With a new year comes a fresh opportunity to review how your business operates so you can finally achieve the growth you want to see.

It’s no simple task, however, and shouldn’t be undertaken without serious research, planning and consideration.

Here are some things you can do to kickstart growth.

Planning and forecasting 

Growing your business needs to be planned in as much detail as possible. 

You’ve probably made a business plan when you first started your business, so you’ll already be familiar with some of the key aspects. 

This time, though, you need to set yourself different and specific goals that define the growth you want to achieve.

One of your goals will probably be more net profit, but ask yourself what else you want to achieve? Do you want to expand your team or services? Perhaps you want to move to a new location or even open a second store?

Budgeting and forecasting is essential for trying to facilitate your expansion plan. You might not realise it, but there is a difference between the two concepts.

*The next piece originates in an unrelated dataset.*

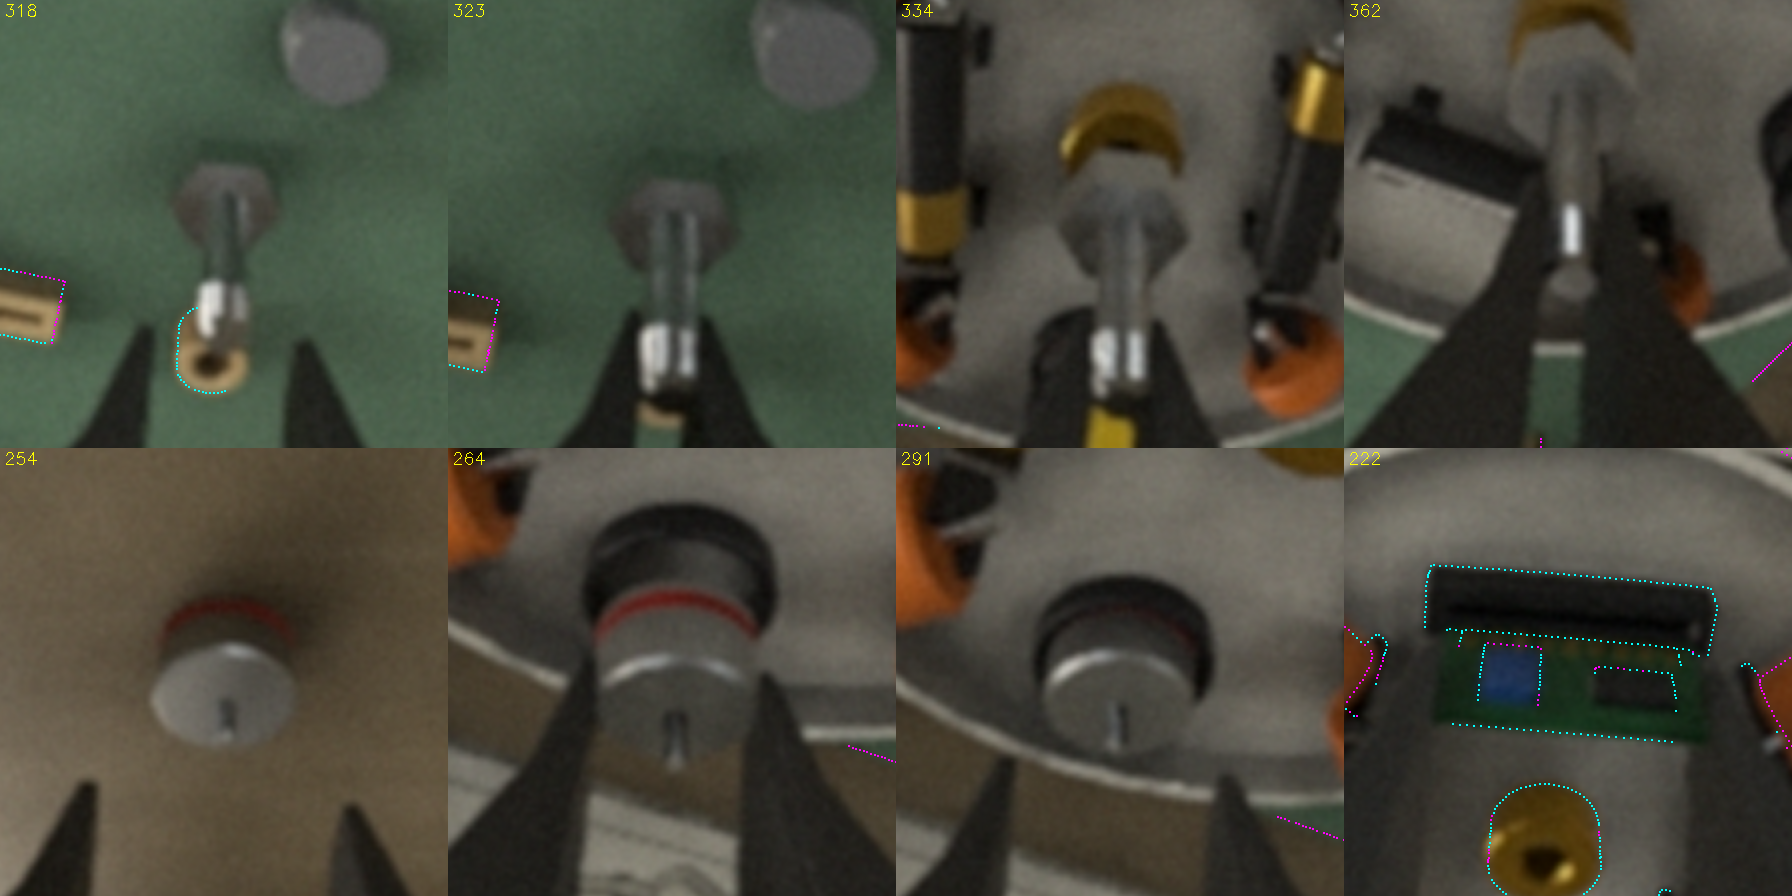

Budgeting is about allocating resources and funds across your business, usually on an annual basis, while forecasting is about tracking your processes monthly.

One important forecast you need to be doing is a regular cashflow forecast. After all, you will potentially be investing a lot of money into new business assets and so need to make sure you have the money necessary to keep up on loan or rent payments. 

Get access to funding

It can be difficult to invest in your business’s growth from your income alone. External funding, on the other hand, can be scary. 

But with the right approach, you can kickstart your growth.

First, there are finance options, many of which are designed to suit businesses with specific goals and/or needs.

For instance, asset finance may work well for you if you are looking for a cost-effective way to buy new assets and spread their costs over their economic lives.

If you send out invoices to clients, on the other hand, you might benefit from invoice financing, which can give you up to 95% of the outstanding amount of your invoices early.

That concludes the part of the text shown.